Please e-mail me with your garden problems, comments, or ideas for this section of  laterlife, remembering to tell me which country you are from..  

 

Click here for previous editions of Gardener's Diary..

Bulbs

Move and separate overcrowded clumps of snowdrops now, while they are still in flower.. Where the soil is not too wet and soggy you can plant corms of Anemone Coronaria; beautiful flowers and very easy to grow in the UK. Towards the end of the month plant some Ranunculus tubers for extra interest and colour..

At the garden centre you will find imported lilies on sale this month, which make good pot plants. Choose nice plump specimens..

Greenhouse

Choose a nice sunny day to clean out the greenhouse and give it a good wash down , inside and out, with a strong solution of Jeyes Fluid.. This will kill off any residual bugs from last season and those that overwintered in your greenhouse, probably laying their eggs there too..

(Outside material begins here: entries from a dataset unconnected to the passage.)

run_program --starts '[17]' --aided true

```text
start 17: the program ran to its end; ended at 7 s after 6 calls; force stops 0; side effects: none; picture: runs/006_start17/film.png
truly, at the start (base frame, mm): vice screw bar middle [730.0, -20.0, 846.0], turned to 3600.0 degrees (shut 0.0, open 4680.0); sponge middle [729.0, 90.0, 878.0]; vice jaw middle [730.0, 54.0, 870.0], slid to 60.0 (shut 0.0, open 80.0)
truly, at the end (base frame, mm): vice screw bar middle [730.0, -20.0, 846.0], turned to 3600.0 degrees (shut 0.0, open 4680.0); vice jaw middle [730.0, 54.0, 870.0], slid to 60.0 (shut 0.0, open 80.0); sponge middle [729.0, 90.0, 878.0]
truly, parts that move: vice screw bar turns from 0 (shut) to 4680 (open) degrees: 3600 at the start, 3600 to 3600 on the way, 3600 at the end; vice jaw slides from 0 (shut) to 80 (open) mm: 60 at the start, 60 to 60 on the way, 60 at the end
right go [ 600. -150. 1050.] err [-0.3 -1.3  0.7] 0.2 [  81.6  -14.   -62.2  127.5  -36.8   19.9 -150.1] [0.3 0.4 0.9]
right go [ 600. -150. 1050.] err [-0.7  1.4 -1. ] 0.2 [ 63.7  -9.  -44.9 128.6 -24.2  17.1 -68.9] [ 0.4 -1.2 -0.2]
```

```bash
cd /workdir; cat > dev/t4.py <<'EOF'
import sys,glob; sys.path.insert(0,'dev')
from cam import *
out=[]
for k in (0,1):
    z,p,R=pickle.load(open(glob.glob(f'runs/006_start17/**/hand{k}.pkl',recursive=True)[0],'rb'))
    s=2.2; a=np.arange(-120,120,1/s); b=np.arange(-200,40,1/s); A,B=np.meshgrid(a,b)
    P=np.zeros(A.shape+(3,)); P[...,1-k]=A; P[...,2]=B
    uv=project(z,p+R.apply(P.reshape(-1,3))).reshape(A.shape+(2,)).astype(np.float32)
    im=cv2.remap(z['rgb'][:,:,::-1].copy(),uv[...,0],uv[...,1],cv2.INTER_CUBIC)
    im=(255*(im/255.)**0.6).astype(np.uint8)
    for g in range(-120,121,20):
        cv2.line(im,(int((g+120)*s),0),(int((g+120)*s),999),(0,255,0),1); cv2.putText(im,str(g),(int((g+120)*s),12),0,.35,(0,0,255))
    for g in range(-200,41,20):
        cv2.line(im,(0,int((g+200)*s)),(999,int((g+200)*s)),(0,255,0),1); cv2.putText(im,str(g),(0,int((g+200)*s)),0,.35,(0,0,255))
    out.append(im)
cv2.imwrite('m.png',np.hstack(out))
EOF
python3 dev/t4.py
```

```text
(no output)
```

If you can maintain a temperature of 50f (10c) in your greenhouse, you can start off some summer bedding plants.. I don't start them so early these days because I find they tend to catch up if they're sown about April or even May.. Seedlings can also get potbound if sown too early.

 

A worthwhile job this month is taking cuttings of carnations/pinks and Delphiniums and keeping them in the greenhouse until they've rooted. 

Delpinium cuttings

Using a sharp knife, cut off the new shoots you'll see growing from your plants in the garden, making sure you take some strands of root. Place cuttings around the edge of a flower pot in a well drained mixture of compost..  Water sparingly and keep in greenhouse until rooted.

 

Carnation/Pink cuttings

Using young shoots about 4" long, trim them with a sharp knife just below a joint and remove the leaves from the bottom inch of the stem.. Place the cuttings 1" deep in clean sand or vermiculite and keep them in a maintained temperature of about 50f (10c) until rooted

Houseplants

The combination of indoor warmth and lengthening daylight begins to awaken houseplants into new growth in February.. Don't place them too close to the windows because with night-time temperatures dropping so low, frost can still damage plants.. Another worry is that central heating might be too dry for the new houseplant growth. Extra humidity is easily provided by placing a couple of dishes of clean water about the area. This is also beneficial to human skin and furniture! 

Trees and shrubs

This is a good month for planting ornamental trees and deciduous shrubs provided that weather and soil conditions are favourable..  Provide strong stakes for young trees..

To repair storm damage to trees and shrubs and remove dead growth, always use a sharp saw or secateurs, and do the work on a dry, warmish day, so the wounds can dry out and heal over slightly..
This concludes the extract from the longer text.